I want to touch Ellen Feiss.
# urpmi.addmedia --distrib mymirror ftp://mymirror.com/path/to/mandrake/release/arch
# urpmi apt
# urpmi synaptic
BTW, there are a few issues with "Debian-style package management".
Firstly, there's a package installation backend, dpkg vs rpm. It's too much work to change between them.
Secondly, there's a package management frontend, urpmi vs apt. apt in Mandrake has been patched to work with the same hdlists as urpmi, so it's really no issue.
The third issue is the package quality and standards, and Mandrake probably has the best package quality of the major rpm distros, because there is a sane library policy, and many tools and automatic checks run on packages.
So, IMHO, apt-get is irrelevant. urpmi has most features apt has, and many apt doesn't have.
So, why don't you give it a try?
Mandrake has a policy that no non-free software may be in the download edition (well, really in main and contrib).
If you want to see display drivers for your display card in the free (freely licensed, as opposed to free to use) version, contact your hardware vendor.
No exceptions are made, the last non-free software (netscape 4) was removed in 7.x.
You get apt the same place you get everything else with Mandrake, urpmi:
...
First, add a contrib medium (go to http://www.urpmi.org/easyurpmi if you need help to do this), then:
# urpmi apt synaptic
Of course, urpmi is officially supported, apt isn't, so doing an upgrade is is probably a better time to use urpmi than apt
Thanks a lot the I did not take the "Nat Error" of Azureus enough into account because BitTorrent was working, but at 10 to 20k/s.
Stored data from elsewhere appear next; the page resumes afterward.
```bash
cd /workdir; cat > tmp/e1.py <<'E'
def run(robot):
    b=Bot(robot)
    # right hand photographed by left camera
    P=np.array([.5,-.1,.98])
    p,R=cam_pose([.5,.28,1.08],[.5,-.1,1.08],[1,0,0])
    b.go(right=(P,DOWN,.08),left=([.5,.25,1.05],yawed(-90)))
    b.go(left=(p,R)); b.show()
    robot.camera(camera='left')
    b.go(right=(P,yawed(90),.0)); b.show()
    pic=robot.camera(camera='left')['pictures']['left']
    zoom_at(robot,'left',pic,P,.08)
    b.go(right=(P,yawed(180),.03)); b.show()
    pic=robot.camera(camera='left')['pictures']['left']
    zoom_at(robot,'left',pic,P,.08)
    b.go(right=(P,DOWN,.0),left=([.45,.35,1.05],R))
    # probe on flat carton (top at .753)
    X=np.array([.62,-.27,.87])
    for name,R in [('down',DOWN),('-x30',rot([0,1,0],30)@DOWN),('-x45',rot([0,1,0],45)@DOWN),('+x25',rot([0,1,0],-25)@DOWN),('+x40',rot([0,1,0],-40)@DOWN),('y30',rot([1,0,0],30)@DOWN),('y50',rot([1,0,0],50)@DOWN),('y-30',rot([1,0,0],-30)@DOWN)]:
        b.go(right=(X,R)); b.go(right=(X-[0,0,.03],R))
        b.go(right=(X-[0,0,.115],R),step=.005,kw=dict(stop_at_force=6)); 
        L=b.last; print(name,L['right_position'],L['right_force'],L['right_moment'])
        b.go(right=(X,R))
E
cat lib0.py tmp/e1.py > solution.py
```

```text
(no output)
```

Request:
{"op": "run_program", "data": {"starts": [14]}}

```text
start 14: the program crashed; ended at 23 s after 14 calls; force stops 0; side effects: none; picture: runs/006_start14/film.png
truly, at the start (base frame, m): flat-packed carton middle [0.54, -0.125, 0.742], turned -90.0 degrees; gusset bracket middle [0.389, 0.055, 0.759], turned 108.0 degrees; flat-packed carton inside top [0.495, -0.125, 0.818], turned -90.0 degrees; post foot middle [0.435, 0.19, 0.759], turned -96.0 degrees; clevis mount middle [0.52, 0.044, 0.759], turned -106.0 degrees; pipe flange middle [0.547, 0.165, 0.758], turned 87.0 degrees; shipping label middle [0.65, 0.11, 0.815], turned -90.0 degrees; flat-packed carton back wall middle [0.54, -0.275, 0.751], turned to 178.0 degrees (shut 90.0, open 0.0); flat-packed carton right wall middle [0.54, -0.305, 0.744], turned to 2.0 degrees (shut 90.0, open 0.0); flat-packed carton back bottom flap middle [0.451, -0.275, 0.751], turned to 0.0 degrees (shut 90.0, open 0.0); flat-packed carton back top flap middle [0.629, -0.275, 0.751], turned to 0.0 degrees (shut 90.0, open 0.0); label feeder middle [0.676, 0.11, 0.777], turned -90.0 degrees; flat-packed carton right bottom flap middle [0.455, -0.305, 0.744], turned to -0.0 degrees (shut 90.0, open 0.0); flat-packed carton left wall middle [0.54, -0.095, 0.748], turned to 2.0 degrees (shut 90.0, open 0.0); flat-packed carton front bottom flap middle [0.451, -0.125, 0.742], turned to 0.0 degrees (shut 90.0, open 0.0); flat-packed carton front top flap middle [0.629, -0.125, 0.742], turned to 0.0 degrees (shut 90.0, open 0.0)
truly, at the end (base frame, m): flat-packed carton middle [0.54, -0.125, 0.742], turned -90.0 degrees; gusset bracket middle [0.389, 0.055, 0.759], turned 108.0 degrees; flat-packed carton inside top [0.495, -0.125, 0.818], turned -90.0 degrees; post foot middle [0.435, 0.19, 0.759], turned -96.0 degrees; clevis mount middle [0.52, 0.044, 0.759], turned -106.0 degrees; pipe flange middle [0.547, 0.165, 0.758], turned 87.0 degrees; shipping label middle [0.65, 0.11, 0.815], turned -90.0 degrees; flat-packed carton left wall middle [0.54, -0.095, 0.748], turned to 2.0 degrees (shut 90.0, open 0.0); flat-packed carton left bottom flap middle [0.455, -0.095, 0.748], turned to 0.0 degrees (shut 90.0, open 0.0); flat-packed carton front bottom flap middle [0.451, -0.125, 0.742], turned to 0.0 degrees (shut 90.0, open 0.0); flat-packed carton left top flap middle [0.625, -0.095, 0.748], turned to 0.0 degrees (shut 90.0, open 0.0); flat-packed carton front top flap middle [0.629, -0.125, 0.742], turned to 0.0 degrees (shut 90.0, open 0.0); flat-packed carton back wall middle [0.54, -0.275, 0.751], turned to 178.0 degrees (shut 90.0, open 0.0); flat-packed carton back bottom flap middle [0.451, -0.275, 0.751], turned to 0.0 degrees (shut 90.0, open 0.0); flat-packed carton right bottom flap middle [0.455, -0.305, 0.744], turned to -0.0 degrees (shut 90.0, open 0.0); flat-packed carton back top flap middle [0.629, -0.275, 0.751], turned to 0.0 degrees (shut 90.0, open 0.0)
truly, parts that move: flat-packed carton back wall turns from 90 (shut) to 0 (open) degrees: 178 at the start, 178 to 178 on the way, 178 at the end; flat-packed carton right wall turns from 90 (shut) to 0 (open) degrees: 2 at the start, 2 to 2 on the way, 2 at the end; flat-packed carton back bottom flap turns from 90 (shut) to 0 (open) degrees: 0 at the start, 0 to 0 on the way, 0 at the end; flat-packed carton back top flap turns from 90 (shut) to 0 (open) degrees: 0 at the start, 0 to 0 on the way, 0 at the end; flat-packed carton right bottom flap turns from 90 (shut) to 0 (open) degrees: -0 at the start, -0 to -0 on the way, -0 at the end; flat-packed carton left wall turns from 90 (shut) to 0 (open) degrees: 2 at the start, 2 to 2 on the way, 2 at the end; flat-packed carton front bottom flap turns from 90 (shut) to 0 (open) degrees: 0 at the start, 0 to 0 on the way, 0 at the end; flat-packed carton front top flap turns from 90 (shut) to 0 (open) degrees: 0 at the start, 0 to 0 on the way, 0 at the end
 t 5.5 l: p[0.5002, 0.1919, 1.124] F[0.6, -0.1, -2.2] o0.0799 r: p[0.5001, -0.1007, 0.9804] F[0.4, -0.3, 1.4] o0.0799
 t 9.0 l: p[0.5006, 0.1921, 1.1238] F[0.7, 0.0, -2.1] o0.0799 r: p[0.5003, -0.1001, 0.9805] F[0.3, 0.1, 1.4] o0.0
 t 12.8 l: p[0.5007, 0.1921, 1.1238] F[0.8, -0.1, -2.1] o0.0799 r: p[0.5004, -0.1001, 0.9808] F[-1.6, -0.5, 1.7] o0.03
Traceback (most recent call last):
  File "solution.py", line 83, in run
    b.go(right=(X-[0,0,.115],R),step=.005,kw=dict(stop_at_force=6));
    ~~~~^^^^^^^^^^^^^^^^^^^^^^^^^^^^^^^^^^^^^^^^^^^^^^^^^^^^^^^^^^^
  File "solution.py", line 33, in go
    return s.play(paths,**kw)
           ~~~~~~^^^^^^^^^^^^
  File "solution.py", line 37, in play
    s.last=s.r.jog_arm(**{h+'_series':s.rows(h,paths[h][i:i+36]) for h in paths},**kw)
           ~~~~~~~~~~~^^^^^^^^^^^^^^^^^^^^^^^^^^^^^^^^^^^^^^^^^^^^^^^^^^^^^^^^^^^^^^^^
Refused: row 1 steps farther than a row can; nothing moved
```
I moved back to shorewall and opened ports 6881 to 6889 and reached 150k and it was finished in 2 hours and half (for the 2 and half CDs).
hey, I'm glad it worked out for you, I felt the same way you did about bittorrent until I got it working.now that it is working, you can see why bittirrent is better, just think how long you would have had to wait if you tried to DL it from an ftp site the week it came out.